Жара не спадала, окрестности горели. Уже погибли четыре человека, в том числе один футболист, что особенно взволновало округу: футболисты быстро бегают, тем более крайние нападающие, а этот, выходит, не успел убежать. Пылали сосны, росшие в нескольких десятках метров от роддома. Южный ветер нес запах дыма и треск пожираемых огнем веток. Больничный персонал, не получивший никаких особых инструкций, продолжал делать свое дело: медсестры ставили уколы, врачи назначали лечение. Пациенты терпели. В двенадцатой палате – а может, в четырнадцатой или девятнадцатой, но это не важно – лежала и стонала моя мать, с огромным, как шар, животом. Это были ее первые роды, и она только сейчас поняла, насколько это больно. Время от времени в дверном проеме показывалась чья-нибудь голова, произносившая: «Сейчас, мадам, сейчас к вам подойдут». – «Да уж подойдите, – отвечала мать, – потому что он точно на подходе». «Он» – это был я. Температура в палате достигала не меньше сорока градусов, и моя бедная мамочка истекала потом. Худенькая, в белой больничной сорочке, со сжатыми в кулаки пальцами и изможденным лицом, она вся представляла собой один сплошной живот и одно сплошное страдание.

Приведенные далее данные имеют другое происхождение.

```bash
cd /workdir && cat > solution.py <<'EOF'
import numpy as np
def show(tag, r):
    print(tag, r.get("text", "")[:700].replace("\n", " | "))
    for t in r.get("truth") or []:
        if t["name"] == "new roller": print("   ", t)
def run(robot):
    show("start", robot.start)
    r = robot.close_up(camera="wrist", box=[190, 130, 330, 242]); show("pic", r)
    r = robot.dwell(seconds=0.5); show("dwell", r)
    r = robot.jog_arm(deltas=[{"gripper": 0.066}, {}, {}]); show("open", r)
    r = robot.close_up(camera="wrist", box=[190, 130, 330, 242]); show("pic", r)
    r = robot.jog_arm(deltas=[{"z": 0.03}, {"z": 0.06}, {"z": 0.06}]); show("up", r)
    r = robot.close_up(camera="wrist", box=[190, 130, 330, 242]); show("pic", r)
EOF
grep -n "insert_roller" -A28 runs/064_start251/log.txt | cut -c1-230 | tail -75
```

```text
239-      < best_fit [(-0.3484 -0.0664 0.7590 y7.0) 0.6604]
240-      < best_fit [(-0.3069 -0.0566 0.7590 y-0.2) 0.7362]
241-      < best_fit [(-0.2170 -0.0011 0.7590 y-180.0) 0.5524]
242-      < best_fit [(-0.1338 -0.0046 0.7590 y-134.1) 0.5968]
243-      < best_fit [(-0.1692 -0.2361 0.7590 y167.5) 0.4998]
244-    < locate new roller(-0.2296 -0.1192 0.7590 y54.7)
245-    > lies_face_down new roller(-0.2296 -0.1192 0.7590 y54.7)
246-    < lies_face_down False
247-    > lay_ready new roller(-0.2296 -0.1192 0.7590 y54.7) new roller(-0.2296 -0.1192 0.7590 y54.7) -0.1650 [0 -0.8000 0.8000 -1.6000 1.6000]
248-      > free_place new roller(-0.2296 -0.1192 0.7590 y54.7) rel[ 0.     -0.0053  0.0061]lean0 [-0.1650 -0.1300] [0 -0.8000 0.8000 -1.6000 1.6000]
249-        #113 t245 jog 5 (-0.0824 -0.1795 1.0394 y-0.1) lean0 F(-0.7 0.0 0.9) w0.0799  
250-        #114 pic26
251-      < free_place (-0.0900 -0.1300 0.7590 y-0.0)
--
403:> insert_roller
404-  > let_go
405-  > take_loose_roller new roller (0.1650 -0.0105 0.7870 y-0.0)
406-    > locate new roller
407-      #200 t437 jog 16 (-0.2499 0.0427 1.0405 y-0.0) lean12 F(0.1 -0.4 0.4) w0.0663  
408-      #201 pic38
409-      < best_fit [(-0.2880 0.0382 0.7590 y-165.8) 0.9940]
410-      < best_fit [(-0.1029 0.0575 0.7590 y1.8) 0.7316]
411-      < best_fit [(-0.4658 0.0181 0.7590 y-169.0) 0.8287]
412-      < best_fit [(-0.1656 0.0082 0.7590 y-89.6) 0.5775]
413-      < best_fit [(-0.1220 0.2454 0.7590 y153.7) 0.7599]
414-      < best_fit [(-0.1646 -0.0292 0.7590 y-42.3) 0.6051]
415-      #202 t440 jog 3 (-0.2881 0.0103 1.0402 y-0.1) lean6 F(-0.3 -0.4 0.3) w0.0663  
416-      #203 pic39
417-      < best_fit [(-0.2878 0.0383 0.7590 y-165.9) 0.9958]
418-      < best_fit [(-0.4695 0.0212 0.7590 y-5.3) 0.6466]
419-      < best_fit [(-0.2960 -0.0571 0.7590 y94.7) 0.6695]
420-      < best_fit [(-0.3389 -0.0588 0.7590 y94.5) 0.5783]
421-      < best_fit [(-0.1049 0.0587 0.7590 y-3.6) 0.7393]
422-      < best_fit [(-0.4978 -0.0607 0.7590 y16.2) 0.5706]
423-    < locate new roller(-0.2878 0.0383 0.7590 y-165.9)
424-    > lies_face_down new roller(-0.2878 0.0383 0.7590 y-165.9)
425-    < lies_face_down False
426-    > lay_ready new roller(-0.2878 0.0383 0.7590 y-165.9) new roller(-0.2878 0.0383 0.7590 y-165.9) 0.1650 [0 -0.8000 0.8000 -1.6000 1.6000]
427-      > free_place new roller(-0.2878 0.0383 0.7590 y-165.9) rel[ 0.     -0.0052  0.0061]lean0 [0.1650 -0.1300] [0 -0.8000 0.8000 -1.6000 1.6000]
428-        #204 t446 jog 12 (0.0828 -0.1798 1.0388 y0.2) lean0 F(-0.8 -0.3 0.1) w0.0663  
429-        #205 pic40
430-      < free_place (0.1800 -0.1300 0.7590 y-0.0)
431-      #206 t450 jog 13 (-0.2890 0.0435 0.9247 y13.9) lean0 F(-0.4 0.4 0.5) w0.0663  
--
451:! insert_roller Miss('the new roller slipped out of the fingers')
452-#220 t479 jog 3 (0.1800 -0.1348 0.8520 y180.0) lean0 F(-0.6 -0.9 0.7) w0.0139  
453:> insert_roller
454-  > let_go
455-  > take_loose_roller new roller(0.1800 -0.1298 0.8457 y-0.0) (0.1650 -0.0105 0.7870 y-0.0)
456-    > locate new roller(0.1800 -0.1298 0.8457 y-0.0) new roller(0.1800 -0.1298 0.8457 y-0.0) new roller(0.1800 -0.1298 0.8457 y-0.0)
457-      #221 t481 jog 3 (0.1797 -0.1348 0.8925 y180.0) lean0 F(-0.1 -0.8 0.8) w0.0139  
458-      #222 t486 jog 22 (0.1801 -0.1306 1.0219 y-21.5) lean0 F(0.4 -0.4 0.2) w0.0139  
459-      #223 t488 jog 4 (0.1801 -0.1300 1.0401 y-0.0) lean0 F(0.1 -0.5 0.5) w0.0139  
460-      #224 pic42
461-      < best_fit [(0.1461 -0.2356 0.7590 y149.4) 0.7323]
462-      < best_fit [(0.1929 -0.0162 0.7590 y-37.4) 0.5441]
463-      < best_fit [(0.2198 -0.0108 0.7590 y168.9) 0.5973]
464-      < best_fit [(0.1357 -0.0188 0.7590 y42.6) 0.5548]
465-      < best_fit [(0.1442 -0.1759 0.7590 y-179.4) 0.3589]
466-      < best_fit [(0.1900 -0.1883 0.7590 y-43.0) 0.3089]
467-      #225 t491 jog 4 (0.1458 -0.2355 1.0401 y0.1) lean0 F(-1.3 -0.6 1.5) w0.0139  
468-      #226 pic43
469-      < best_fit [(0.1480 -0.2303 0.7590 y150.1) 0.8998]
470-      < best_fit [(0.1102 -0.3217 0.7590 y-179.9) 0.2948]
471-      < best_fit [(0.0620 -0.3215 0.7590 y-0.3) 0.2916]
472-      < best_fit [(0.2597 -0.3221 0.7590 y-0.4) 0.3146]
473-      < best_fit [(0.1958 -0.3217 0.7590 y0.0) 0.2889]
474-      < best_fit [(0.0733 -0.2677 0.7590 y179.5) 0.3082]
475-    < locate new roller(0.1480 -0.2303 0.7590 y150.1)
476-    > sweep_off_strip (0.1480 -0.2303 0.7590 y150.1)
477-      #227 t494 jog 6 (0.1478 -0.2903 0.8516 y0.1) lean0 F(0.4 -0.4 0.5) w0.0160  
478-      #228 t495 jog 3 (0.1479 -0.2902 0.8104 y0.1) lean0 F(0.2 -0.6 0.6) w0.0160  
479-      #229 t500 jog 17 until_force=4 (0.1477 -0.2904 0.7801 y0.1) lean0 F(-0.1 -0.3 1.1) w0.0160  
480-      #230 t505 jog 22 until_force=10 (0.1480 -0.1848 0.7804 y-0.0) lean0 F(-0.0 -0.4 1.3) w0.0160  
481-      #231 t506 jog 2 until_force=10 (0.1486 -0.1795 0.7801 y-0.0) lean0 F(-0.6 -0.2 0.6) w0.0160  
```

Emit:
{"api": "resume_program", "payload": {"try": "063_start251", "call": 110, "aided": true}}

Потом произошло следующее. К матери наконец подошла акушерка, а вскоре к ней присоединился врач – доктор Миссонье. В 1930-е годы его подозревали в убийстве жены, но доказать ничего не смогли, и суд его оправдал. Через пару минут оба за чем-то вышли – очевидно, за каким-то инструментом, – и тут вдруг под порывом ветра металлическая дверь родильной палаты с оглушительным шумом захлопнулась. От удара обе ручки – и внешняя, и внутренняя – отвалились, так что попасть в палату стало невозможно (будь я американским писателем, написал бы: «в эту чертову палату»). Мать осталась одна. У нее начались потуги. По ту сторону двери росла паника. Врач и сестра понапрасну пытались взломать замочную скважину, осыпали друг друга проклятиями и сваливали друг на друга вину за случившееся. Вызвали рабочего; он побежал за лестницей, которую пристроил с улицы, под окном палаты, находившейся на втором этаже. Он быстро взобрался наверх, разбил окно обмотанной тряпкой рукой, впрыгнул в палату и увидел, что ребенок уже родился. Он вернулся к окну и на местном диалекте объявил собравшимся внизу медикам: «Готово дело!»